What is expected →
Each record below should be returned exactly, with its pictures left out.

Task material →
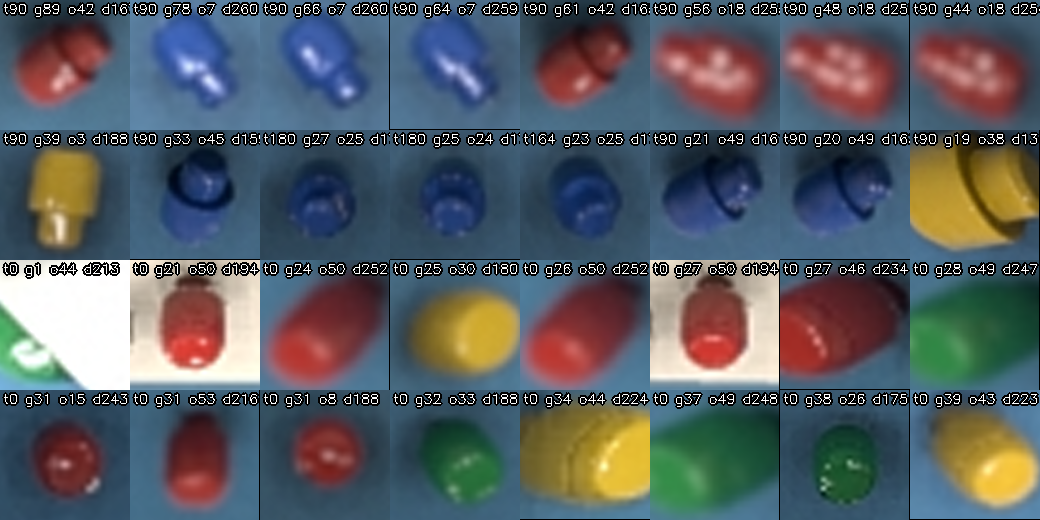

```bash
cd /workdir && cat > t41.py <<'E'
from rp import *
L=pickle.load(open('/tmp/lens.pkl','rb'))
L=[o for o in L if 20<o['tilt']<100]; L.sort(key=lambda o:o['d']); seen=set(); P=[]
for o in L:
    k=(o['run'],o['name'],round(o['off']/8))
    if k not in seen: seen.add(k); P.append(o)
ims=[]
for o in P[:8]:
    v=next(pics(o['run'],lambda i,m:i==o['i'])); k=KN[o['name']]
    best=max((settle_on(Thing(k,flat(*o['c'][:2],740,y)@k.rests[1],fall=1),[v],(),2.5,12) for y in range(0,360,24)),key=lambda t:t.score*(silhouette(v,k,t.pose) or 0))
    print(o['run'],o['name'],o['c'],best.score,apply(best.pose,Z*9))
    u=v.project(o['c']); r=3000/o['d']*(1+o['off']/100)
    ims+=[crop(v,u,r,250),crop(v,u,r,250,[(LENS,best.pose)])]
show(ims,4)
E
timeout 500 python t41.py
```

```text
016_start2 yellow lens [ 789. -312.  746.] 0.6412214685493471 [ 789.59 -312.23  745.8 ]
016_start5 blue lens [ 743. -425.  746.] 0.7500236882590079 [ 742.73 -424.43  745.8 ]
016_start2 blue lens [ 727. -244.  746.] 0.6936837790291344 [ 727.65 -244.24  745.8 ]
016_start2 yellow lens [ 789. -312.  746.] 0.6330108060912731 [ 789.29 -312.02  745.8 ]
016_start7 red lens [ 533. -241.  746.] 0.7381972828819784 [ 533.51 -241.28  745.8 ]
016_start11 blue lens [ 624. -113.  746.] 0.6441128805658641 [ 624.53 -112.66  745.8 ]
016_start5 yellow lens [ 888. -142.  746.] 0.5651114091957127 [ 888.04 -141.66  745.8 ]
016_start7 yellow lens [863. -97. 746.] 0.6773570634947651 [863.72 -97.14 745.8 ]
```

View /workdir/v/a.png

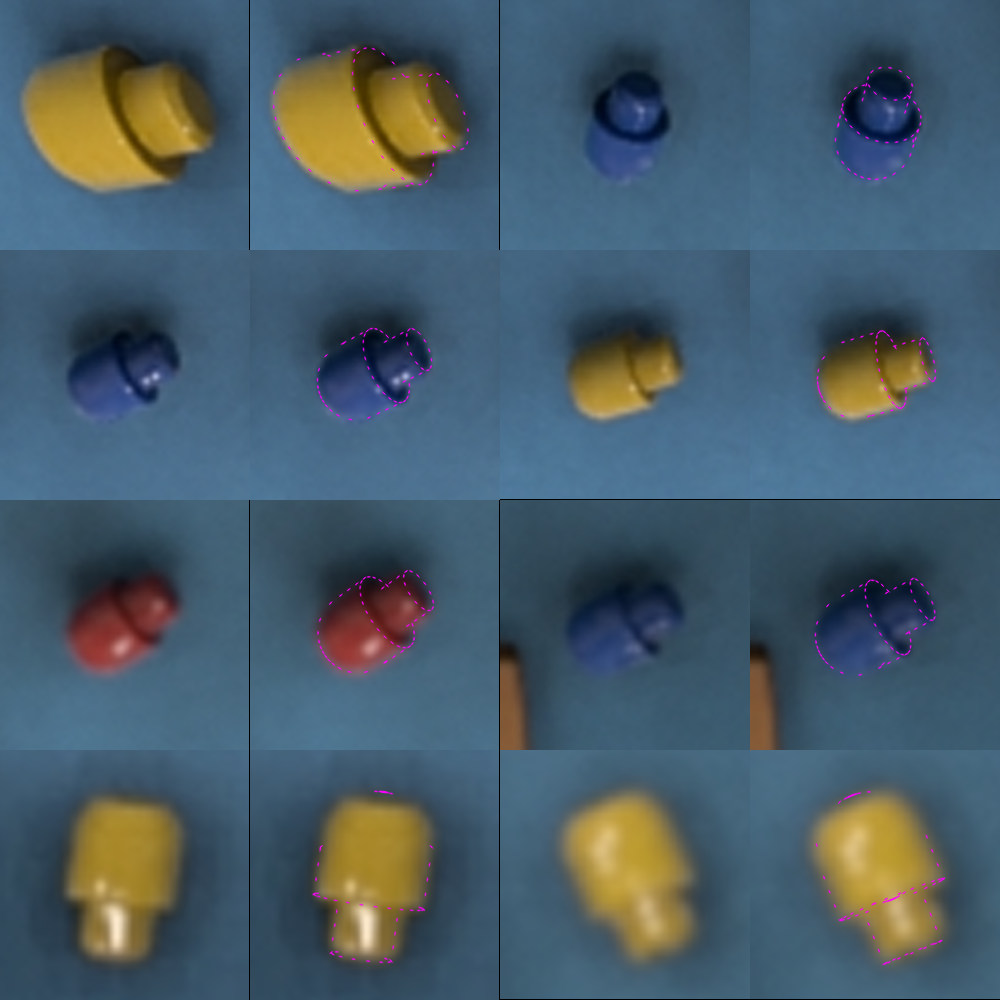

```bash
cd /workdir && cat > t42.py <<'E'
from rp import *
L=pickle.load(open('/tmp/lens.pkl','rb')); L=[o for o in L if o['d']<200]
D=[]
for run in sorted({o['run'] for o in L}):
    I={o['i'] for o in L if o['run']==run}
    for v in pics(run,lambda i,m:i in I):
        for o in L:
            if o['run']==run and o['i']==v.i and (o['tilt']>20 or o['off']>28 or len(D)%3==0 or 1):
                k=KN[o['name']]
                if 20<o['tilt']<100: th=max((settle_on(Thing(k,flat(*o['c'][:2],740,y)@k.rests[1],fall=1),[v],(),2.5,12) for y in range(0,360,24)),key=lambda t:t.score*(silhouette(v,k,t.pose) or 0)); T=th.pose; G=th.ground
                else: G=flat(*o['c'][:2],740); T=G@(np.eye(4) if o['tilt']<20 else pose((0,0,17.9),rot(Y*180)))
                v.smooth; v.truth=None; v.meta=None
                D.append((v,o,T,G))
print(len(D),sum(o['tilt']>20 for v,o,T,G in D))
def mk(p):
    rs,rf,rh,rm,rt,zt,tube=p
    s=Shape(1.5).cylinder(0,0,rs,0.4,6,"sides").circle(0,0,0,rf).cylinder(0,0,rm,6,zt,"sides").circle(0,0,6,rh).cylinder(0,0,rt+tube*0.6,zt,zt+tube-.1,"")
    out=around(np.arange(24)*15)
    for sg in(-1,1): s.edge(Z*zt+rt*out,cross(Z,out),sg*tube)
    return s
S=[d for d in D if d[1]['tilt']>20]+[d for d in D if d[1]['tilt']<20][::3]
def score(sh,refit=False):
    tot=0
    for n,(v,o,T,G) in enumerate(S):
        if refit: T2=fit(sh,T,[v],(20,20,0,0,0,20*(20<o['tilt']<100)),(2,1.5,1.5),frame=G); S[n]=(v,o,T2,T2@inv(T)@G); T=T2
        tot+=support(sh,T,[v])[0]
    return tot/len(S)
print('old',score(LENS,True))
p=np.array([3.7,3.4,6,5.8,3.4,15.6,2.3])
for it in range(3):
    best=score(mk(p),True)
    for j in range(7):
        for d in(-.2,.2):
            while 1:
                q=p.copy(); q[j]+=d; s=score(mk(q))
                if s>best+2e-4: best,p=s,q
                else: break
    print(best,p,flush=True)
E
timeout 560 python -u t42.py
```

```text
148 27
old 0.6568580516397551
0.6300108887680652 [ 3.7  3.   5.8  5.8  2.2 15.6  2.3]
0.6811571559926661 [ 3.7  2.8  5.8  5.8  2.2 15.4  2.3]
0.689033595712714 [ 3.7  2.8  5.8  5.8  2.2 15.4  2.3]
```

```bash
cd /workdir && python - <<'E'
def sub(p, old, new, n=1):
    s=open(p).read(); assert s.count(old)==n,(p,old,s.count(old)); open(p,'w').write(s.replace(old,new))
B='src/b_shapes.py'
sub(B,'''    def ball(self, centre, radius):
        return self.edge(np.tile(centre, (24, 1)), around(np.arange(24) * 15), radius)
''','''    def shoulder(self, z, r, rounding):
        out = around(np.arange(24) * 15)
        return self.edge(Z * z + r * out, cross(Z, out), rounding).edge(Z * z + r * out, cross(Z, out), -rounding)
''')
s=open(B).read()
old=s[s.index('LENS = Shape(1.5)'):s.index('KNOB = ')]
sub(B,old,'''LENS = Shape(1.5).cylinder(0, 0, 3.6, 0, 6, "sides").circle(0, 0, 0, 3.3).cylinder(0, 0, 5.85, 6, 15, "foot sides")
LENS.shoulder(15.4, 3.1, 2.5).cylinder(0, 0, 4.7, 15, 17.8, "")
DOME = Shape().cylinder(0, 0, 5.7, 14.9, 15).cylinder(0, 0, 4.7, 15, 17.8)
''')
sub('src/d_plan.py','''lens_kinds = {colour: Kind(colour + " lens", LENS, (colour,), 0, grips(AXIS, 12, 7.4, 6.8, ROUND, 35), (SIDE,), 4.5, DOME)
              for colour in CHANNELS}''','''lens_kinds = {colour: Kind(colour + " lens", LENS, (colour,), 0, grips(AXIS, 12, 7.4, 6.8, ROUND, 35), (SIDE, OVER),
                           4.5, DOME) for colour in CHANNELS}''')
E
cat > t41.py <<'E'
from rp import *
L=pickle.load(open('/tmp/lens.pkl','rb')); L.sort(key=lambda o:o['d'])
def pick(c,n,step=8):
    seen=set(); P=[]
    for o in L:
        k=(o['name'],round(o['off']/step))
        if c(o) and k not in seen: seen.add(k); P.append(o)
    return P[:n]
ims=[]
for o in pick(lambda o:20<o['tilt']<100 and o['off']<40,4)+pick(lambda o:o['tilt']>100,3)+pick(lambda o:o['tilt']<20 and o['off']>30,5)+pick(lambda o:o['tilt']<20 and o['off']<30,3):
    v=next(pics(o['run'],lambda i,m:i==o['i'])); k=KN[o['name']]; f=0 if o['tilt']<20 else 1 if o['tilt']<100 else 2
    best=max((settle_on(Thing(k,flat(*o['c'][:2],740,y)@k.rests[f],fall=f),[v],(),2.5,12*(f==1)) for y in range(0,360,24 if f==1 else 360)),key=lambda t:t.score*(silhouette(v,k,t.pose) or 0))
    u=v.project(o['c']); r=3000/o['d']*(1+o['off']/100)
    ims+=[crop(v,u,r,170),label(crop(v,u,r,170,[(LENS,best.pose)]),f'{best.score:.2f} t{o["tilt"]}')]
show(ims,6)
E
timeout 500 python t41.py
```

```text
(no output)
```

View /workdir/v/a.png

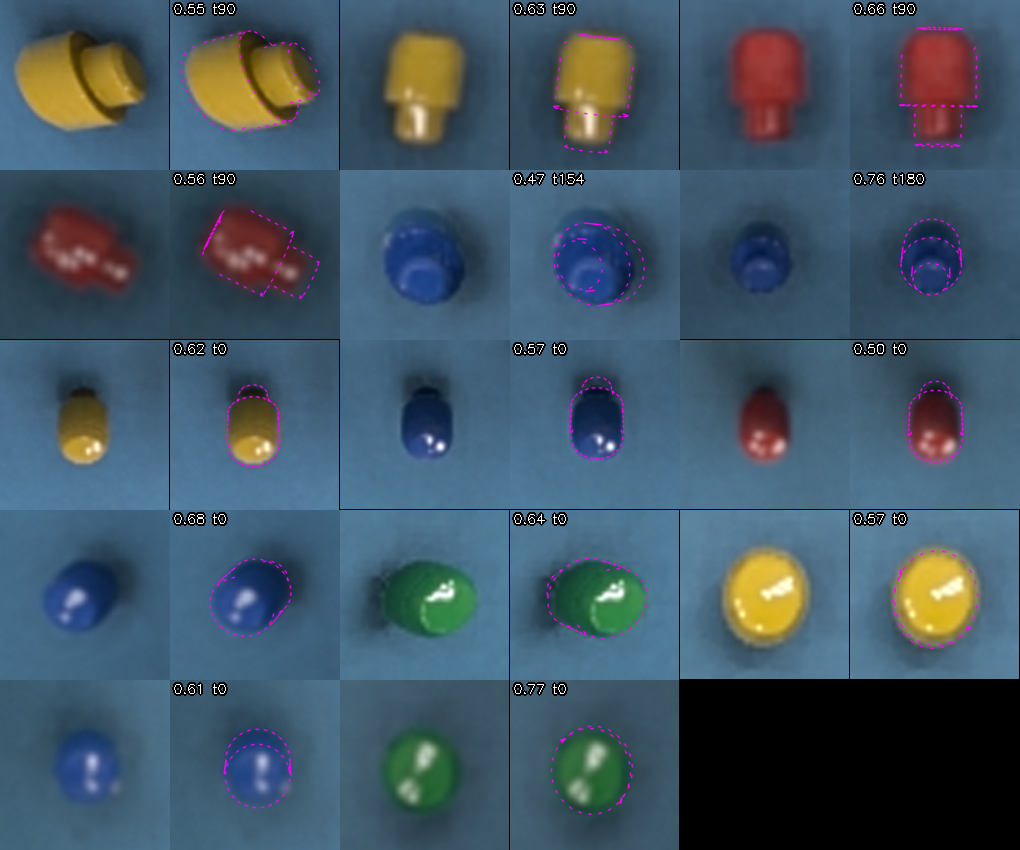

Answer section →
```bash
cd /workdir && cat > t41.py <<'E'
from rp import *
L=pickle.load(open('/tmp/lens.pkl','rb'))
L=[o for o in L if 20<o['tilt']<100]; L.sort(key=lambda o:o['d']); seen=set(); P=[]
for o in L:
    k=(o['run'],o['name'],round(o['off']/8))
    if k not in seen: seen.add(k); P.append(o)
ims=[]
for o in P[:8]:
    v=next(pics(o['run'],lambda i,m:i==o['i'])); k=KN[o['name']]
    best=max((settle_on(Thing(k,flat(*o['c'][:2],740,y)@k.rests[1],fall=1),[v],(),2.5,12) for y in range(0,360,24)),key=lambda t:t.score*(silhouette(v,k,t.pose) or 0))
    print(o['run'],o['name'],o['c'],best.score,apply(best.pose,Z*9))
    u=v.project(o['c']); r=3000/o['d']*(1+o['off']/100)
    ims+=[crop(v,u,r,250),crop(v,u,r,250,[(LENS,best.pose)])]
show(ims,4)
E
timeout 500 python t41.py
```

```text
016_start2 yellow lens [ 789. -312.  746.] 0.6412214685493471 [ 789.59 -312.23  745.8 ]
016_start5 blue lens [ 743. -425.  746.] 0.7500236882590079 [ 742.73 -424.43  745.8 ]
016_start2 blue lens [ 727. -244.  746.] 0.6936837790291344 [ 727.65 -244.24  745.8 ]
016_start2 yellow lens [ 789. -312.  746.] 0.6330108060912731 [ 789.29 -312.02  745.8 ]
016_start7 red lens [ 533. -241.  746.] 0.7381972828819784 [ 533.51 -241.28  745.8 ]
016_start11 blue lens [ 624. -113.  746.] 0.6441128805658641 [ 624.53 -112.66  745.8 ]
016_start5 yellow lens [ 888. -142.  746.] 0.5651114091957127 [ 888.04 -141.66  745.8 ]
016_start7 yellow lens [863. -97. 746.] 0.6773570634947651 [863.72 -97.14 745.8 ]
```

View /workdir/v/a.png


```bash
cd /workdir && cat > t42.py <<'E'
from rp import *
L=pickle.load(open('/tmp/lens.pkl','rb')); L=[o for o in L if o['d']<200]
D=[]
for run in sorted({o['run'] for o in L}):
    I={o['i'] for o in L if o['run']==run}
    for v in pics(run,lambda i,m:i in I):
        for o in L:
            if o['run']==run and o['i']==v.i and (o['tilt']>20 or o['off']>28 or len(D)%3==0 or 1):
                k=KN[o['name']]
                if 20<o['tilt']<100: th=max((settle_on(Thing(k,flat(*o['c'][:2],740,y)@k.rests[1],fall=1),[v],(),2.5,12) for y in range(0,360,24)),key=lambda t:t.score*(silhouette(v,k,t.pose) or 0)); T=th.pose; G=th.ground
                else: G=flat(*o['c'][:2],740); T=G@(np.eye(4) if o['tilt']<20 else pose((0,0,17.9),rot(Y*180)))
                v.smooth; v.truth=None; v.meta=None
                D.append((v,o,T,G))
print(len(D),sum(o['tilt']>20 for v,o,T,G in D))
def mk(p):
    rs,rf,rh,rm,rt,zt,tube=p
    s=Shape(1.5).cylinder(0,0,rs,0.4,6,"sides").circle(0,0,0,rf).cylinder(0,0,rm,6,zt,"sides").circle(0,0,6,rh).cylinder(0,0,rt+tube*0.6,zt,zt+tube-.1,"")
    out=around(np.arange(24)*15)
    for sg in(-1,1): s.edge(Z*zt+rt*out,cross(Z,out),sg*tube)
    return s
S=[d for d in D if d[1]['tilt']>20]+[d for d in D if d[1]['tilt']<20][::3]
def score(sh,refit=False):
    tot=0
    for n,(v,o,T,G) in enumerate(S):
        if refit: T2=fit(sh,T,[v],(20,20,0,0,0,20*(20<o['tilt']<100)),(2,1.5,1.5),frame=G); S[n]=(v,o,T2,T2@inv(T)@G); T=T2
        tot+=support(sh,T,[v])[0]
    return tot/len(S)
print('old',score(LENS,True))
p=np.array([3.7,3.4,6,5.8,3.4,15.6,2.3])
for it in range(3):
    best=score(mk(p),True)
    for j in range(7):
        for d in(-.2,.2):
            while 1:
                q=p.copy(); q[j]+=d; s=score(mk(q))
                if s>best+2e-4: best,p=s,q
                else: break
    print(best,p,flush=True)
E
timeout 560 python -u t42.py
```

```text
148 27
old 0.6568580516397551
0.6300108887680652 [ 3.7  3.   5.8  5.8  2.2 15.6  2.3]
0.6811571559926661 [ 3.7  2.8  5.8  5.8  2.2 15.4  2.3]
0.689033595712714 [ 3.7  2.8  5.8  5.8  2.2 15.4  2.3]
```

```bash
cd /workdir && python - <<'E'
def sub(p, old, new, n=1):
    s=open(p).read(); assert s.count(old)==n,(p,old,s.count(old)); open(p,'w').write(s.replace(old,new))
B='src/b_shapes.py'
sub(B,'''    def ball(self, centre, radius):
        return self.edge(np.tile(centre, (24, 1)), around(np.arange(24) * 15), radius)
''','''    def shoulder(self, z, r, rounding):
        out = around(np.arange(24) * 15)
        return self.edge(Z * z + r * out, cross(Z, out), rounding).edge(Z * z + r * out, cross(Z, out), -rounding)
''')
s=open(B).read()
old=s[s.index('LENS = Shape(1.5)'):s.index('KNOB = ')]
sub(B,old,'''LENS = Shape(1.5).cylinder(0, 0, 3.6, 0, 6, "sides").circle(0, 0, 0, 3.3).cylinder(0, 0, 5.85, 6, 15, "foot sides")
LENS.shoulder(15.4, 3.1, 2.5).cylinder(0, 0, 4.7, 15, 17.8, "")
DOME = Shape().cylinder(0, 0, 5.7, 14.9, 15).cylinder(0, 0, 4.7, 15, 17.8)
''')
sub('src/d_plan.py','''lens_kinds = {colour: Kind(colour + " lens", LENS, (colour,), 0, grips(AXIS, 12, 7.4, 6.8, ROUND, 35), (SIDE,), 4.5, DOME)
              for colour in CHANNELS}''','''lens_kinds = {colour: Kind(colour + " lens", LENS, (colour,), 0, grips(AXIS, 12, 7.4, 6.8, ROUND, 35), (SIDE, OVER),
                           4.5, DOME) for colour in CHANNELS}''')
E
cat > t41.py <<'E'
from rp import *
L=pickle.load(open('/tmp/lens.pkl','rb')); L.sort(key=lambda o:o['d'])
def pick(c,n,step=8):
    seen=set(); P=[]
    for o in L:
        k=(o['name'],round(o['off']/step))
        if c(o) and k not in seen: seen.add(k); P.append(o)
    return P[:n]
ims=[]
for o in pick(lambda o:20<o['tilt']<100 and o['off']<40,4)+pick(lambda o:o['tilt']>100,3)+pick(lambda o:o['tilt']<20 and o['off']>30,5)+pick(lambda o:o['tilt']<20 and o['off']<30,3):
    v=next(pics(o['run'],lambda i,m:i==o['i'])); k=KN[o['name']]; f=0 if o['tilt']<20 else 1 if o['tilt']<100 else 2
    best=max((settle_on(Thing(k,flat(*o['c'][:2],740,y)@k.rests[f],fall=f),[v],(),2.5,12*(f==1)) for y in range(0,360,24 if f==1 else 360)),key=lambda t:t.score*(silhouette(v,k,t.pose) or 0))
    u=v.project(o['c']); r=3000/o['d']*(1+o['off']/100)
    ims+=[crop(v,u,r,170),label(crop(v,u,r,170,[(LENS,best.pose)]),f'{best.score:.2f} t{o["tilt"]}')]
show(ims,6)
E
timeout 500 python t41.py
```

```text
(no output)
```

View /workdir/v/a.png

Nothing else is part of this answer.